Why Should I have an intra-articular steroid injection? The steroid injection is given to decrease pain and swelling in the joint.
How long does it take the steroid injection to work and how long will it last? It varies between people; improvement usually starts within 1 to 2 days. If helpful, the injection usually lasts from a few weeks to several months.
What is injected into my joint? The steroid medications are related to cortisone, which is produced by the body itself.
The purpose of the injection is to calm down the excessive inflammatory process that may be going on because of injury, excess use, or similar problems. Cortisone injections can also be used for diagnosing some conditions, such as carpal tunnel syndrome, wrist ligament tears, etc. The form of cortisone that I use is called triamcinolone acetonide. It has the longest duration of action and the greatest potency of the cortisones. The most likely side effect is decrease of skin pigmentation in a region about the size of a dime or a quarter. This is not permanent, but may last up to a year.
Are there any side effects? Side effects are very unlikely.
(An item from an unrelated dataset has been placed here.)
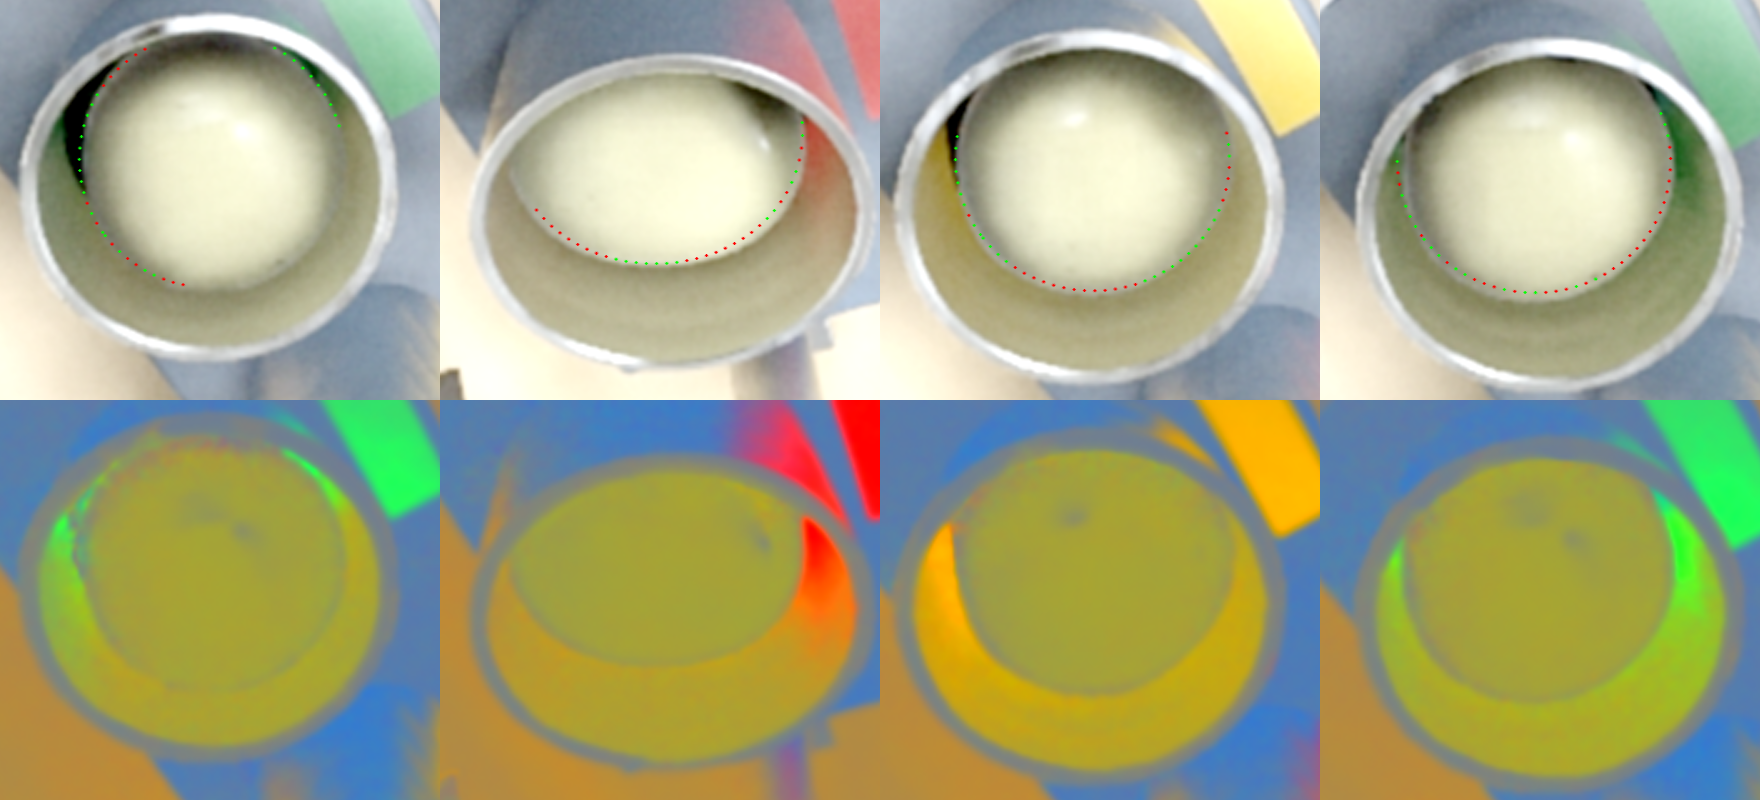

Occasionally, the joint is worse for the first 24 hours after the injection. After that the joint normally settles. If the joint becomes more painful after this, please call 718 687 2010 as this could be a sign of infection (a very rare complication). A large number of injections into the same joint may cause damage to the joint.
How do I do it painlessly? I put fast acting numbing medicine in the shot. What is it? Lidocaine (a numbing medicine) that I have specially buffered (made the pH the same as the body’s) to take all of the sting out of it and to speed up how fast it works. The Lidocaine usually is effective in one to two seconds. Amazing, right? This way, you do not feel the long acting numbing medicine or the steroid medicine, which is actually the medicine that does the job.
How many injections can I have? There is no firm limit to the number of injections. However, the effect tends to decrease with repeated injections. There could also be problems from a large number of injections into the same joint.
How often can I have an injection? There is no firm rule about this, but your doctor will want to avoid repeating the injection more often than is necessary.
Do I need to do anything myself after the injection? You should rest the joint after the injection for the first 24-48 hours, especially after the knee or ankle has been injected.